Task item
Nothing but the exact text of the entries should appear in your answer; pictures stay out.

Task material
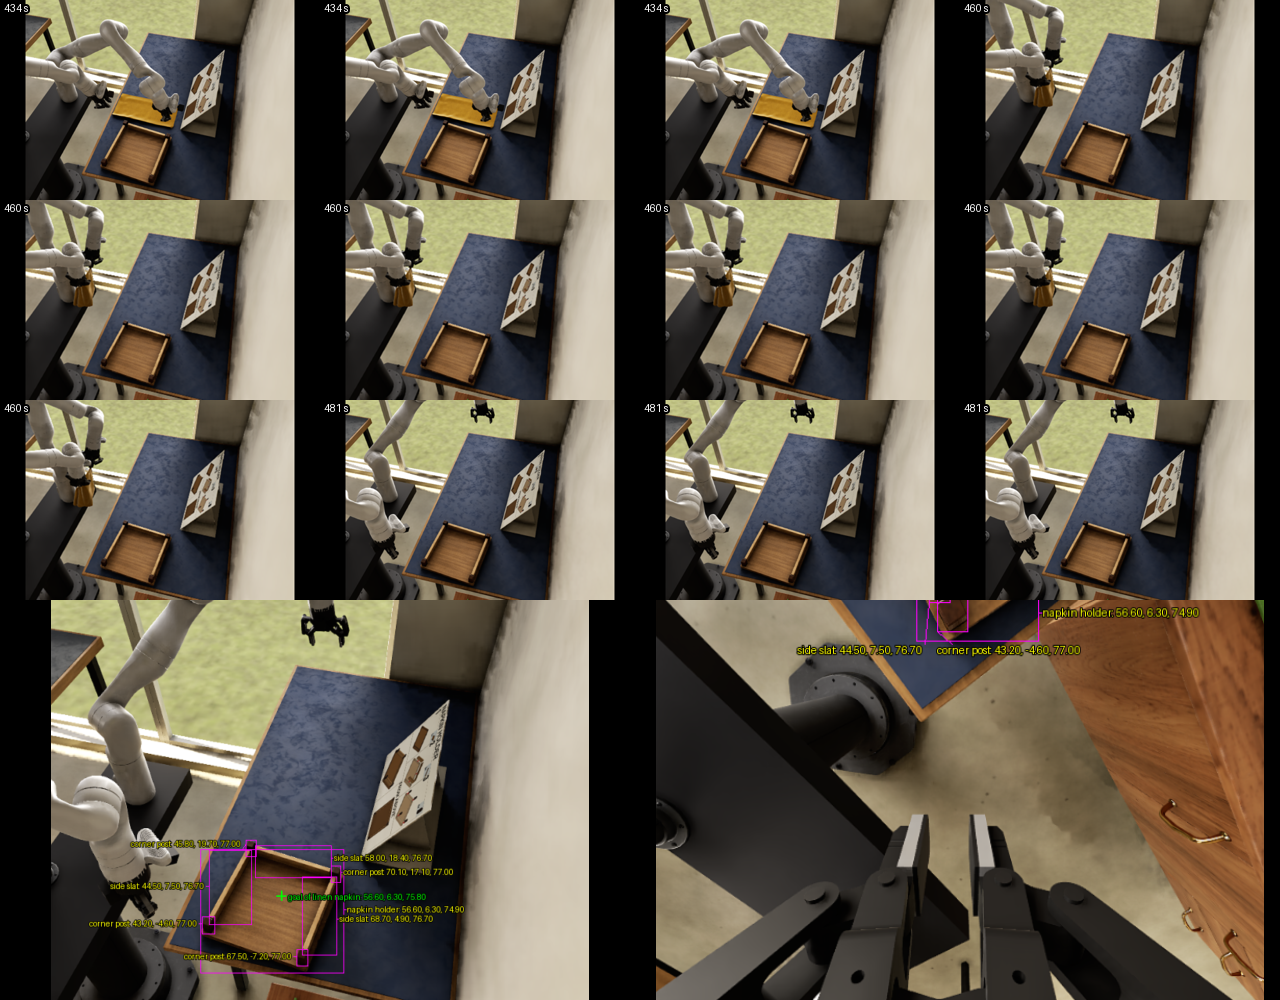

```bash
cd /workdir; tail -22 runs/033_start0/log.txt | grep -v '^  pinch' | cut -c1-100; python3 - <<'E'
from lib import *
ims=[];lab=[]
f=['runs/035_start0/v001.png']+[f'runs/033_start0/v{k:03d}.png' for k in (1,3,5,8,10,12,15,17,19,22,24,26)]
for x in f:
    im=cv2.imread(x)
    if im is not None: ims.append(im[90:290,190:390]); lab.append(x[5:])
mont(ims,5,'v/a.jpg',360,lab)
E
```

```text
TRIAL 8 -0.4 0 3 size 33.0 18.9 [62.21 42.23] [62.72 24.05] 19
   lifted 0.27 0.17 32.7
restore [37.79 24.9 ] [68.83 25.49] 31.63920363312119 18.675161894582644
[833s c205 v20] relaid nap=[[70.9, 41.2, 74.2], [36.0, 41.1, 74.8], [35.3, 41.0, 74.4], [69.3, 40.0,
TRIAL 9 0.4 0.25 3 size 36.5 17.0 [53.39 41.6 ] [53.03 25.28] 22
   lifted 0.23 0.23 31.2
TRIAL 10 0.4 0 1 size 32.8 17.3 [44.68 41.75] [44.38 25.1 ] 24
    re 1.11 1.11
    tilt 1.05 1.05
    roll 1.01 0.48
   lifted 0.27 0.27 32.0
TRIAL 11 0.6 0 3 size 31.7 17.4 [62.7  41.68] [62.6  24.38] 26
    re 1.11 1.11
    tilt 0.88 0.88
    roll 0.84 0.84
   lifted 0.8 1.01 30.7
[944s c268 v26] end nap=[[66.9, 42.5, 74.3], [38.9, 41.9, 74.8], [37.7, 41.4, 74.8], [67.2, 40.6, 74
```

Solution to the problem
```bash
cd /workdir; tail -22 runs/033_start0/log.txt | grep -v '^  pinch' | cut -c1-100; python3 - <<'E'
from lib import *
ims=[];lab=[]
f=['runs/035_start0/v001.png']+[f'runs/033_start0/v{k:03d}.png' for k in (1,3,5,8,10,12,15,17,19,22,24,26)]
for x in f:
    im=cv2.imread(x)
    if im is not None: ims.append(im[90:290,190:390]); lab.append(x[5:])
mont(ims,5,'v/a.jpg',360,lab)
E
```

```text
TRIAL 8 -0.4 0 3 size 33.0 18.9 [62.21 42.23] [62.72 24.05] 19
   lifted 0.27 0.17 32.7
restore [37.79 24.9 ] [68.83 25.49] 31.63920363312119 18.675161894582644
[833s c205 v20] relaid nap=[[70.9, 41.2, 74.2], [36.0, 41.1, 74.8], [35.3, 41.0, 74.4], [69.3, 40.0,
TRIAL 9 0.4 0.25 3 size 36.5 17.0 [53.39 41.6 ] [53.03 25.28] 22
   lifted 0.23 0.23 31.2
TRIAL 10 0.4 0 1 size 32.8 17.3 [44.68 41.75] [44.38 25.1 ] 24
    re 1.11 1.11
    tilt 1.05 1.05
    roll 1.01 0.48
   lifted 0.27 0.27 32.0
TRIAL 11 0.6 0 3 size 31.7 17.4 [62.7  41.68] [62.6  24.38] 26
    re 1.11 1.11
    tilt 0.88 0.88
    roll 0.84 0.84
   lifted 0.8 1.01 30.7
[944s c268 v26] end nap=[[66.9, 42.5, 74.3], [38.9, 41.9, 74.8], [37.7, 41.4, 74.8], [67.2, 40.6, 74
```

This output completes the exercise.